When it comes to road kill Project Splatter (I make no comment) for one week (26th October -1st November 2020) noted 6 foxes, 8 badgers and 14 hedgehogs killed on the road. In fact 52 mammal species were listed along with 14 bird species and these are only those that were reported.

The history of foxes and the animals imported to try to take their place for 'sport' is a very complex one.  Even in 2021 some hunt websites note that fox hunting "is a time honoured sport" and drop the pretence of "pest contriol". Yes, wolves, coyotes and jackals along with others were raised on estates to supply 'sport' for the hunts and the evidence of that can no longer be refuted.

DNA and hair analysis is one aspect of what the Study wants to achieve along with as good a history of Old and New Foxes. The Study was started in 1976 and in 2021 is discovering more.



Interestingly, the fox work has meant that I can even expand on my wild cat research. The wild cat (Felis silvestris) was thought extinct in England and any online source (quoting quotes of quotes) will tell you:

"In England, they had disappeared from the south of the country during the 16th century, due to hunting and habitat loss, and were lost from north England and Wales by 1880."

This is incorrect. We know that along with feral cats there were two "distinct species of wild cat" in a part of Southern England in the 1930s. In fact, we know that there were wild cats in Shropshire up until the 1930s and some may have survived longer in Welsh forests. This was well before the 1990s, at the earliest, when an unnamed group began releasing wild cats around England and we now know they are also sighted in the North of England.



Wolverine research has also expanded but much of it is not being made public while DEFRA  continues its policy of killing 'invasive species' some of which have been living and breeding in the UK for more than a century and have not negatively impacted on the environment. In some part information on exotic species was popened up by Prof. Alayne Street-Perrott of Swansea University while overseeing the Exotic Cat Study there (a project now denied despite the mass of evidence on its work).  This allowed me to see that any and all exotics were imported, housed at centres for sale and moved around the UK -often by travelling menageries who lost (but then 'found') many animals. On static estates free roaming may have been allowed more than it should have. But we can push wolverine escapes as well as menageries containing them back to 1800.
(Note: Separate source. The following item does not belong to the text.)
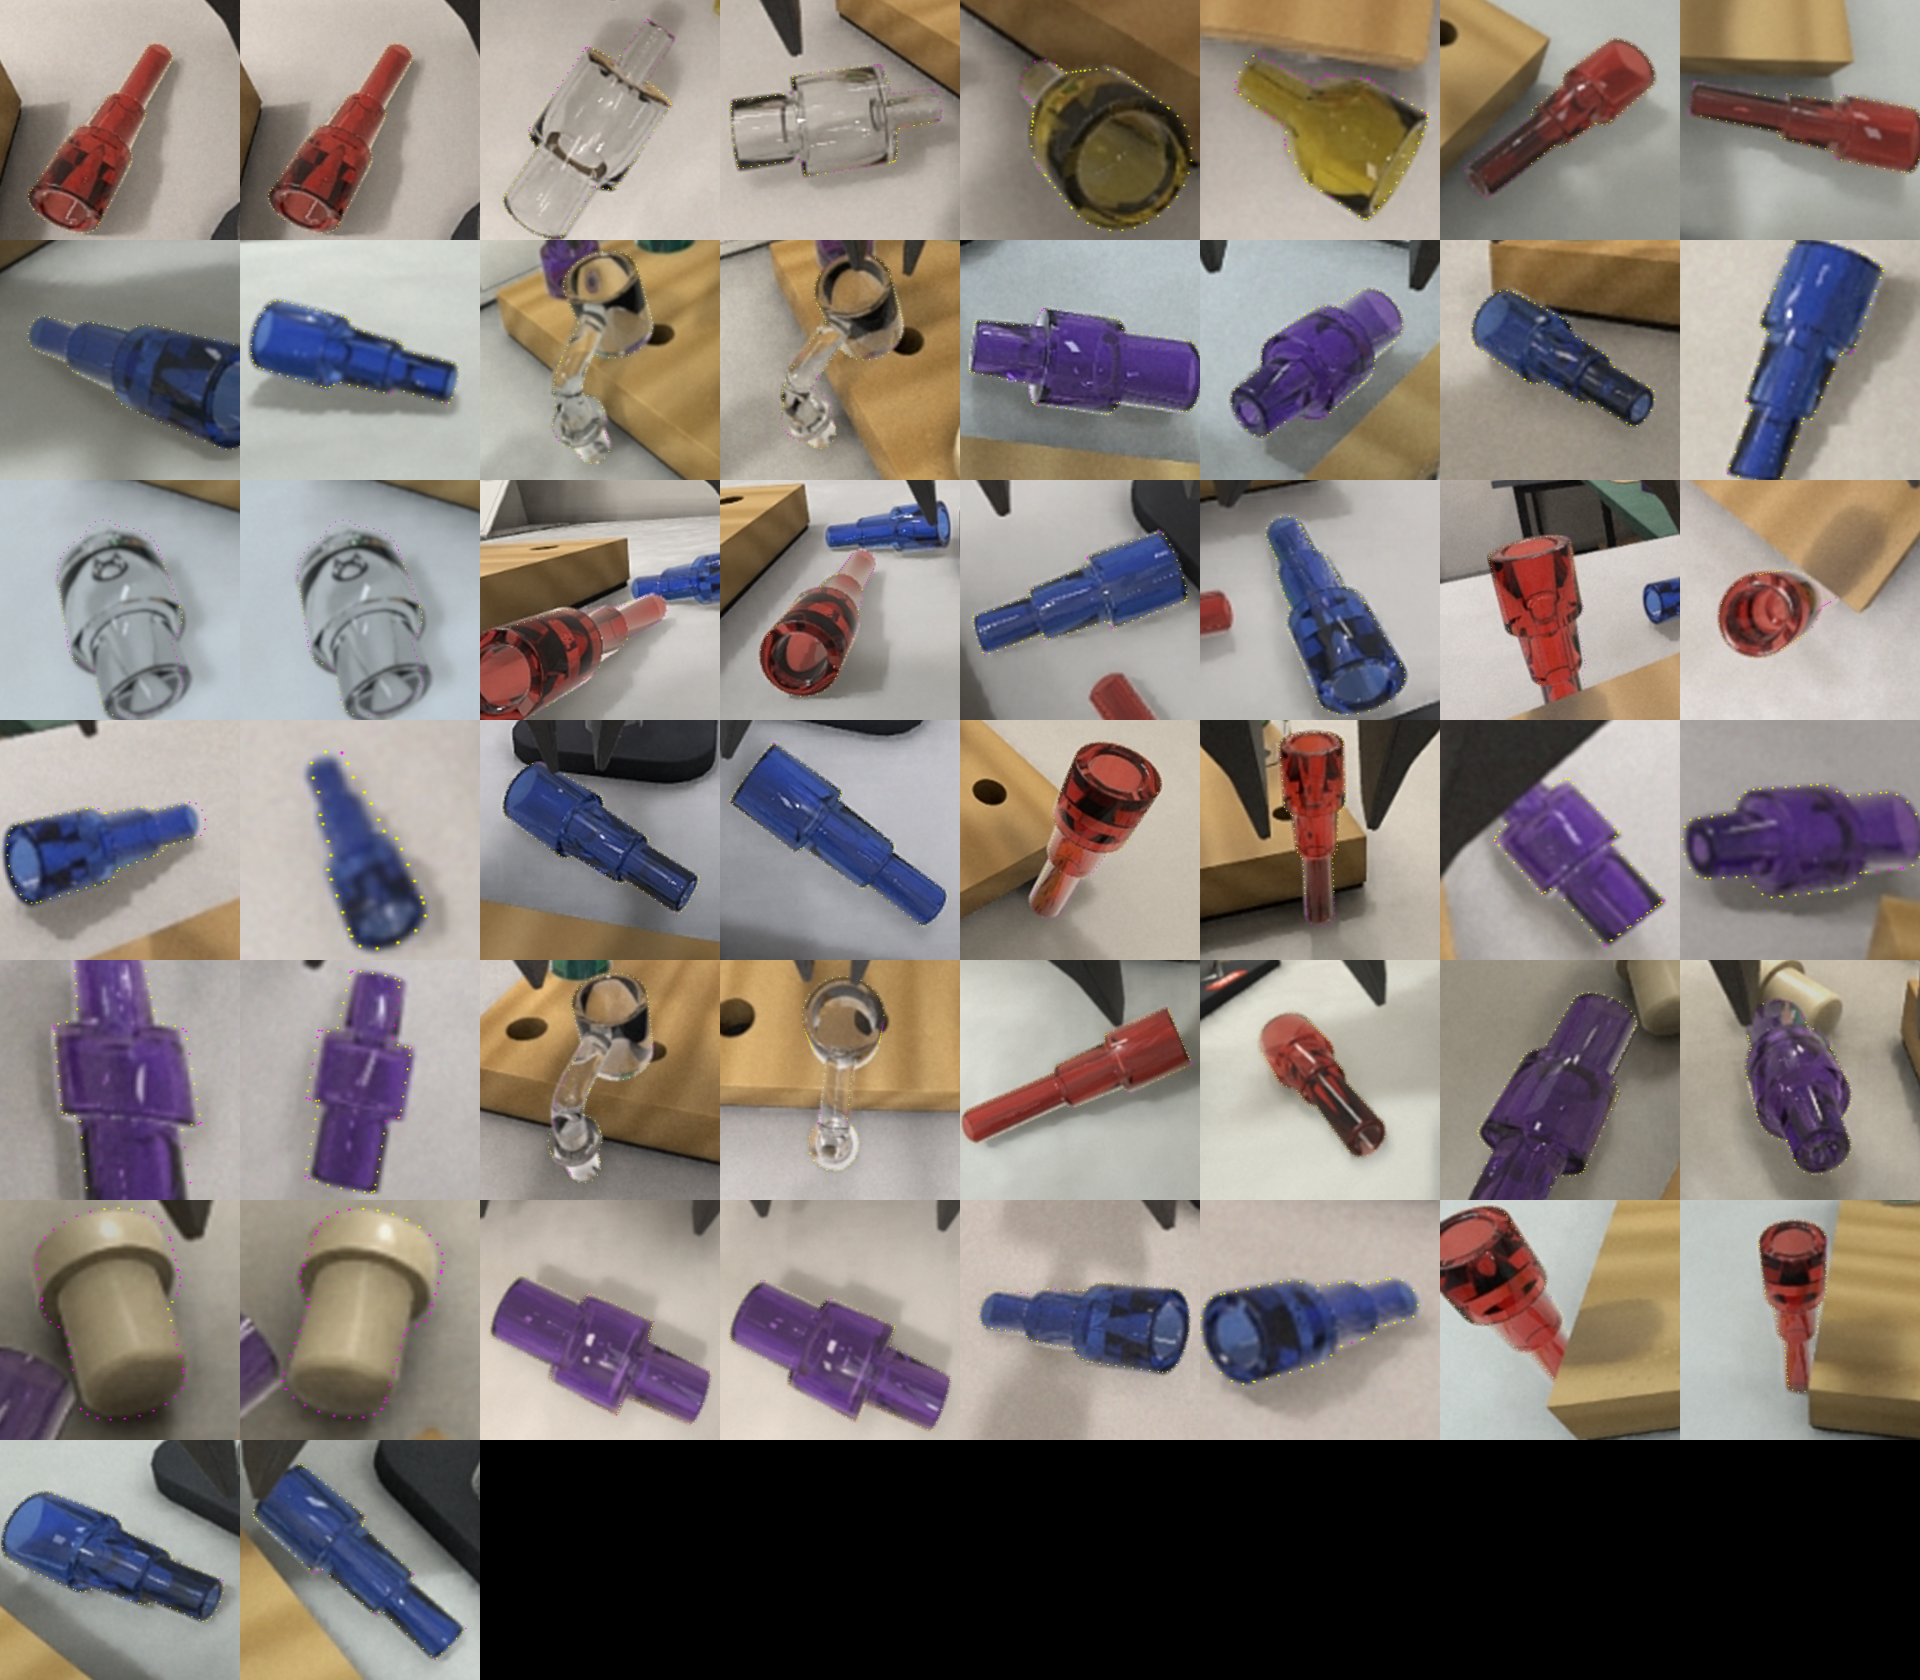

The research goes on but, sadly, it goes slowly as none of this is funded because I am not a professor or a doctor just a humble naturalist with 40+ years of experience in the field and researching...and coming up with results. No university wants me attached to it as the subject is not "sexy" enough and they cannot see it bringing in money -Prof David Bellamy described The Red Paper as "explosive" and it sold only about ten copies! 

Therefore everything comes "out of very shallow pockets" and it is a long ongoing fight with government agencies to take these matters seriously and, unbelievably, also with many fox watchers. I am a small bearded man wedged between two very hard places 😁

Results will be reported on so please be patient as this has all been waiting a couple of centuries so far!